Antonio CATRICALÀ – XVII Legislatura
Nato il 7 febbraio 1952 a Catanzaro
Incarichi e uffici ricoperti nella Legislatura

Governo Monti-I:

Sottosegretario di Stato alla Presidenza del Consiglio dei ministri (Segretario del Consiglio dei Ministri) dal 16 novembre 2011 al 27 aprile 2013

Governo Letta-I:
Vice ministro dello sviluppo economico dal 3 maggio 2013 al 21 febbraio 2014

È stato prima avvocato e magistrato, poi dirigente pubblico e politico, fino alla carica di presidente dell’Autorità garante della concorrenza e del mercato e poi di Sottosegretario alla Presidenza del Consiglio dei Ministri e di Viceministro al Ministero dello Sviluppo Economico.
Attualmente era presidente di Aeroporti di Roma e da pochi giorni nominato alla presidenza dell’Igi, l’Istituto Grandi Infrastrutture.

Nato a Catanzaro il 7 febbraio 1952, si è laureato con lode in giurisprudenza a 22 anni. Allievo di Pietro Rescigno, è diventato magistrato, e dal 2006 al 2014 è stato consigliere presidente di sezione del Consiglio di Stato.

Da docente ha insegnato Diritto privato nella facoltà di Giurisprudenza dell’ Università degli studi di Roma Tor Vergata e Diritto dei consumatori all’Università Luiss Guido Carli.

Era anche professore straordinario di Diritto Privato presso l’Universitas Mercatorum di Roma.

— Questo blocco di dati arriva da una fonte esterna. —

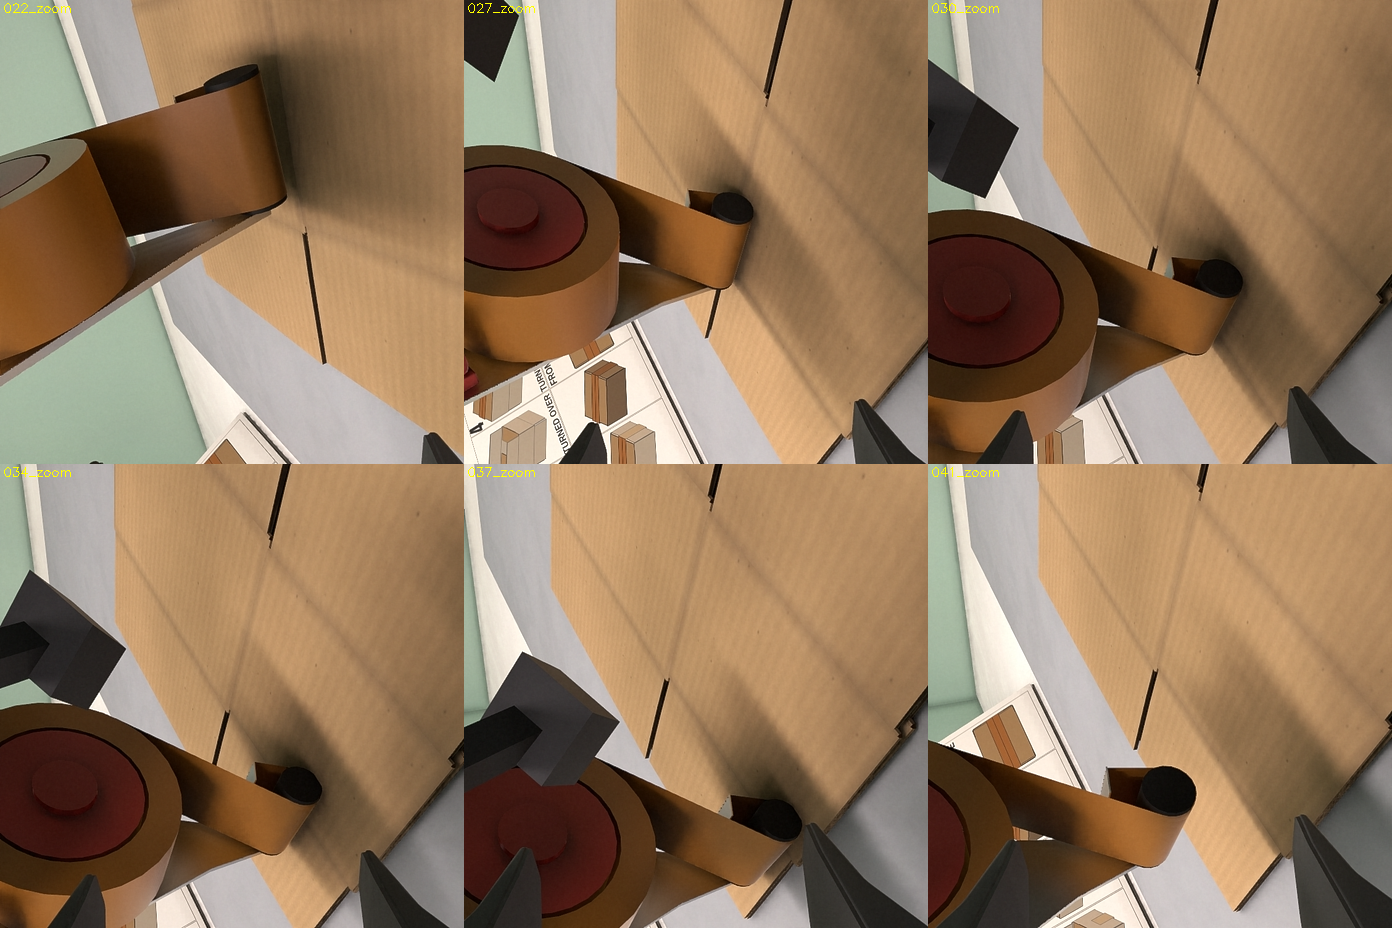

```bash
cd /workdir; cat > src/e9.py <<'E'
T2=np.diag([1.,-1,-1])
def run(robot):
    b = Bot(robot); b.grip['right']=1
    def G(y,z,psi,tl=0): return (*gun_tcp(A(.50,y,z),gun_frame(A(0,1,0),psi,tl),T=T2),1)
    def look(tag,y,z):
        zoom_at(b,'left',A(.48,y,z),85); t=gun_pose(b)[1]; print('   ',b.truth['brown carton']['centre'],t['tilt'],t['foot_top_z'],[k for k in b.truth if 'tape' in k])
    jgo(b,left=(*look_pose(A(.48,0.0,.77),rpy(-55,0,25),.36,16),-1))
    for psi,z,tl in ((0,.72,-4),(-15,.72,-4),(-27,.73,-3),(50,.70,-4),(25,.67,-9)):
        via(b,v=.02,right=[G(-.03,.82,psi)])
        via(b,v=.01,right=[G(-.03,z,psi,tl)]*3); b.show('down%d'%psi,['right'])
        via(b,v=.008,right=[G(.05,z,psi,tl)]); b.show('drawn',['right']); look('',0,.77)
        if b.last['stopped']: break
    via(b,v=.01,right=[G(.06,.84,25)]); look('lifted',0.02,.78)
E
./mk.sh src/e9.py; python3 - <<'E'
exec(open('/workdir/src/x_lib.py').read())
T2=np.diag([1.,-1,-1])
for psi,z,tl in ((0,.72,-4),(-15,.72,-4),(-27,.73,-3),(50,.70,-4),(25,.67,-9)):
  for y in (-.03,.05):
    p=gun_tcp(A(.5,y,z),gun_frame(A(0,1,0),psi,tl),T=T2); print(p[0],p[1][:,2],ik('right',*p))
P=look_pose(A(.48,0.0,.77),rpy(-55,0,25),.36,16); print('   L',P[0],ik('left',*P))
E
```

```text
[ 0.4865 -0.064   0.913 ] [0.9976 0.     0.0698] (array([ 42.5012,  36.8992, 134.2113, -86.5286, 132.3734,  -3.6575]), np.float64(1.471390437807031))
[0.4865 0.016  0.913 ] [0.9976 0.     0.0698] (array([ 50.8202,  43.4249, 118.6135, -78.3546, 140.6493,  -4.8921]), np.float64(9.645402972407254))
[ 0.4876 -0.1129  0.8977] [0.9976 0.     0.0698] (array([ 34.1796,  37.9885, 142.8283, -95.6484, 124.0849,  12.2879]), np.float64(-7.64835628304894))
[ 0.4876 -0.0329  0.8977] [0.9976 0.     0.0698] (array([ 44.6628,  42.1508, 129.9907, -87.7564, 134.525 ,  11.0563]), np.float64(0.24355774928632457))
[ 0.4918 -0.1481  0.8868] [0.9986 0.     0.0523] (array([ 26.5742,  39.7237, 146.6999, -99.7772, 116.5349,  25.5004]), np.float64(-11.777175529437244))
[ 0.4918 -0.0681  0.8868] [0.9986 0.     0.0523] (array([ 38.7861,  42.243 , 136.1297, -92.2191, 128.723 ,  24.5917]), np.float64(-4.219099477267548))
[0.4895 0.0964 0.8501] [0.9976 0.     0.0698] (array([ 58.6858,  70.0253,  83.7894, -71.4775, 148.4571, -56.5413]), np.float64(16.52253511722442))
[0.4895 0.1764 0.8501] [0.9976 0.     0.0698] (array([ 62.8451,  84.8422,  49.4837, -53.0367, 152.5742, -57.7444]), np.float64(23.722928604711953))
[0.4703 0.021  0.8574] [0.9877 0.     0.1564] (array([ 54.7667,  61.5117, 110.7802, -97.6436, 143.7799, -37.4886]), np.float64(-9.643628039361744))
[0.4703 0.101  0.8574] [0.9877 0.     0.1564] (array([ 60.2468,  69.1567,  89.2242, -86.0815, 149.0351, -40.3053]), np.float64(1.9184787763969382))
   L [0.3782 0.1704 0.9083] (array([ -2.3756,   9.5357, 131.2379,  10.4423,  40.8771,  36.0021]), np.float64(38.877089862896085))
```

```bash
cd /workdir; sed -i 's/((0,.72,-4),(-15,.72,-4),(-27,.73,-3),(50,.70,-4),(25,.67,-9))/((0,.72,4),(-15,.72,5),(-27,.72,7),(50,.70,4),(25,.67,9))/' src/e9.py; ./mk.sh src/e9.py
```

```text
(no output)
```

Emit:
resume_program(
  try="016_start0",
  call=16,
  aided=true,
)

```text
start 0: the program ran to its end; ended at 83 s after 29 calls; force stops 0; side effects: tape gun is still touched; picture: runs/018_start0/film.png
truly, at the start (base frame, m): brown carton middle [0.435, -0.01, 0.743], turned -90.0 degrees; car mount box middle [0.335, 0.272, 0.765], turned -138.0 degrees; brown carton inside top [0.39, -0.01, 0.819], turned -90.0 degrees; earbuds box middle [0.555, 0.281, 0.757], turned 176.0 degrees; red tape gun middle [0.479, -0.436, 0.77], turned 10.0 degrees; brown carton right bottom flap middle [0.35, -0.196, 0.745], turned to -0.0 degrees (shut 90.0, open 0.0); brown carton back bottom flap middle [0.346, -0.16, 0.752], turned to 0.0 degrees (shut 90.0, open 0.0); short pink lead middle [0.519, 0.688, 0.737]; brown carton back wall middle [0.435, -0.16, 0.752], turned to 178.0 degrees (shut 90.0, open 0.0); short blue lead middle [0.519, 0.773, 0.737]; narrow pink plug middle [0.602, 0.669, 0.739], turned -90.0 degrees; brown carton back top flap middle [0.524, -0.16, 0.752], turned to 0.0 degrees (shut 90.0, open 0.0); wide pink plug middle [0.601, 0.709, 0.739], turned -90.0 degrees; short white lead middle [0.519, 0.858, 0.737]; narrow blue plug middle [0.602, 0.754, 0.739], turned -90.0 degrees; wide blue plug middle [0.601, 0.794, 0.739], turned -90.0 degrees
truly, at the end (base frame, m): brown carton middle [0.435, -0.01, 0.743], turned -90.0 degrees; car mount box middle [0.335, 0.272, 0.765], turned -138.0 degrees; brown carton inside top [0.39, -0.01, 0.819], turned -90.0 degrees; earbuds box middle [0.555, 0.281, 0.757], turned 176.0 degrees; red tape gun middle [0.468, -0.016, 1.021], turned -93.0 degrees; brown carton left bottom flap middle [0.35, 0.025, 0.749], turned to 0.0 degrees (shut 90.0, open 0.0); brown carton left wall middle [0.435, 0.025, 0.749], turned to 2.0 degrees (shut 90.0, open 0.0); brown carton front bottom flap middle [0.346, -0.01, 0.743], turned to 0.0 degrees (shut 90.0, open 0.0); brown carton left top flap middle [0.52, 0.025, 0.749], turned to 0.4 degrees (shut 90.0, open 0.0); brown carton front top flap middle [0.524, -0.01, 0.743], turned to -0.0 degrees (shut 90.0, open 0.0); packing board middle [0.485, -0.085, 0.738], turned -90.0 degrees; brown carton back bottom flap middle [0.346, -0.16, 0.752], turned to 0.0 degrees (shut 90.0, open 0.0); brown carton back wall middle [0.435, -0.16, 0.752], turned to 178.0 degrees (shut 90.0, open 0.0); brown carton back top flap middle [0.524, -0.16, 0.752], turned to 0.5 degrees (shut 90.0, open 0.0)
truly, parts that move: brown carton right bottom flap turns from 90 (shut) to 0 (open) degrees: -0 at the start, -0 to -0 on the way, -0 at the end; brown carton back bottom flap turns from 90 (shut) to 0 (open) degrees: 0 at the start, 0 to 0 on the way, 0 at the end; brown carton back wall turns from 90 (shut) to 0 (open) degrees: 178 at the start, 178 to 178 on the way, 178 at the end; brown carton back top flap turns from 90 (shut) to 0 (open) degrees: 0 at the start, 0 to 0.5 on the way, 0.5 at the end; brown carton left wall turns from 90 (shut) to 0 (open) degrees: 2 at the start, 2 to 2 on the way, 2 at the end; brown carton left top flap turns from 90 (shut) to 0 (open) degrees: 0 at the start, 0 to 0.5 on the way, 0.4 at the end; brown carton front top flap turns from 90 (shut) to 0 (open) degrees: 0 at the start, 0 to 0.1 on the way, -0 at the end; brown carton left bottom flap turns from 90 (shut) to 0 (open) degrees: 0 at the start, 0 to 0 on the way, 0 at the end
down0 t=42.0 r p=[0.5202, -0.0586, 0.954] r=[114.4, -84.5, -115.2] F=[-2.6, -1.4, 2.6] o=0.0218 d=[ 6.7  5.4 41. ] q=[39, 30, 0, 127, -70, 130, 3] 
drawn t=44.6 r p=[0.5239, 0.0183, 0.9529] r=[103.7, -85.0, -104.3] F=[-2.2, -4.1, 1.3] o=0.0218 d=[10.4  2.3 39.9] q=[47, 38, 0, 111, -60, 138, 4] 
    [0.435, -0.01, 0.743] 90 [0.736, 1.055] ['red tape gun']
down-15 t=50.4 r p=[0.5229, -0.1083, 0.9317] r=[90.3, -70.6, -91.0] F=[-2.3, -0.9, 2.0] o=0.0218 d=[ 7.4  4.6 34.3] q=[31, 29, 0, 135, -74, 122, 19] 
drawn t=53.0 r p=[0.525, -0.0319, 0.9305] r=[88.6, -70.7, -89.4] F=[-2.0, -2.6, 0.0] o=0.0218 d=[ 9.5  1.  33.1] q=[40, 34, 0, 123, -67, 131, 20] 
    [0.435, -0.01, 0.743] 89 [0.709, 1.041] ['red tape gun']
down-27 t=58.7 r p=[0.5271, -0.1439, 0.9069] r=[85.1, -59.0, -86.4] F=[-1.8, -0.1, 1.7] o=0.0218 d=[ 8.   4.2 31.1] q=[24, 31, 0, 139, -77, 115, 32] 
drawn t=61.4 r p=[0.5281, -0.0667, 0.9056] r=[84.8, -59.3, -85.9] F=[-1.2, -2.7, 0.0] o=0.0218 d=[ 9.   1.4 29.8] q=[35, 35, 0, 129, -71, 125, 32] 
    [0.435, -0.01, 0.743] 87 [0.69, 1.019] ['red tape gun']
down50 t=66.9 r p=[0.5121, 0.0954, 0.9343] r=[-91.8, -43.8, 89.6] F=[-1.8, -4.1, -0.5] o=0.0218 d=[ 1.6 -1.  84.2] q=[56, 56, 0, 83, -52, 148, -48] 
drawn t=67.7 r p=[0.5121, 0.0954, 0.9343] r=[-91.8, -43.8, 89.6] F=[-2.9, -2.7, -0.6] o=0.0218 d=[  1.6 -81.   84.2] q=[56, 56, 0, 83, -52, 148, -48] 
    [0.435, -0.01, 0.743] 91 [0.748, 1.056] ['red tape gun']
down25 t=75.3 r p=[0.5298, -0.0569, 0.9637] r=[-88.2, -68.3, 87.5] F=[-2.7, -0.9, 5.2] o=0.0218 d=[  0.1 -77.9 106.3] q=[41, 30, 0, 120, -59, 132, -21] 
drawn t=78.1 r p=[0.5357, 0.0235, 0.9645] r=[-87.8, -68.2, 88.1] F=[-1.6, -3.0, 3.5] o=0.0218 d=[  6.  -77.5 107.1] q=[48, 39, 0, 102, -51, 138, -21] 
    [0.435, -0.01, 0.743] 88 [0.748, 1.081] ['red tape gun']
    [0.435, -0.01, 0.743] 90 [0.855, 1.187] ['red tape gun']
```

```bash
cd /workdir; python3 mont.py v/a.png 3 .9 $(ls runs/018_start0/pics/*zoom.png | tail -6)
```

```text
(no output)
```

Antonio Catricalà morto suicida: l’ex sottosegretario si è sparato

L’ex sottosegretario alla Presidenza del Consiglio ed ex Garante dell’Antitrust, Antonio Catricalà, è stato trovato morto nella sua abitazione a Roma, nel quartiere Parioli. Catricalà, secondo quanto si apprende da fonti investigative, si sarebbe suicidato sparandosi un colpo di pistola. Il suo corpo senza vita è stato trovato sul balcone del suo appartamento in via Antonio Bertoloni. Sul posto la Polizia e gli agenti della scientifica impegnati nei rilievi per ricostruire l’esatta dinamica dell’accaduto.
Appena la settimana scorsa era stato nominato  presidente dell’Istituto Grandi Infrastrutture (IGI)

L’IGI è un centro-studi, fondato nel 1986 dai grandi costruttori di opere pubbliche, con lo scopo di approfondire i temi degli appalti pubblici,anche in vista degli appuntamenti europei degli anni Novanta. 

Un gesto apparentemente inspiegabile: appena la settimana scorsa, il 18 febbraio, Catricalà è stato nominato presidente dell’Istituto Grandi Infrastrutture (IGI) al posto di Luigi Giampaolino, morto nel novembre scorso.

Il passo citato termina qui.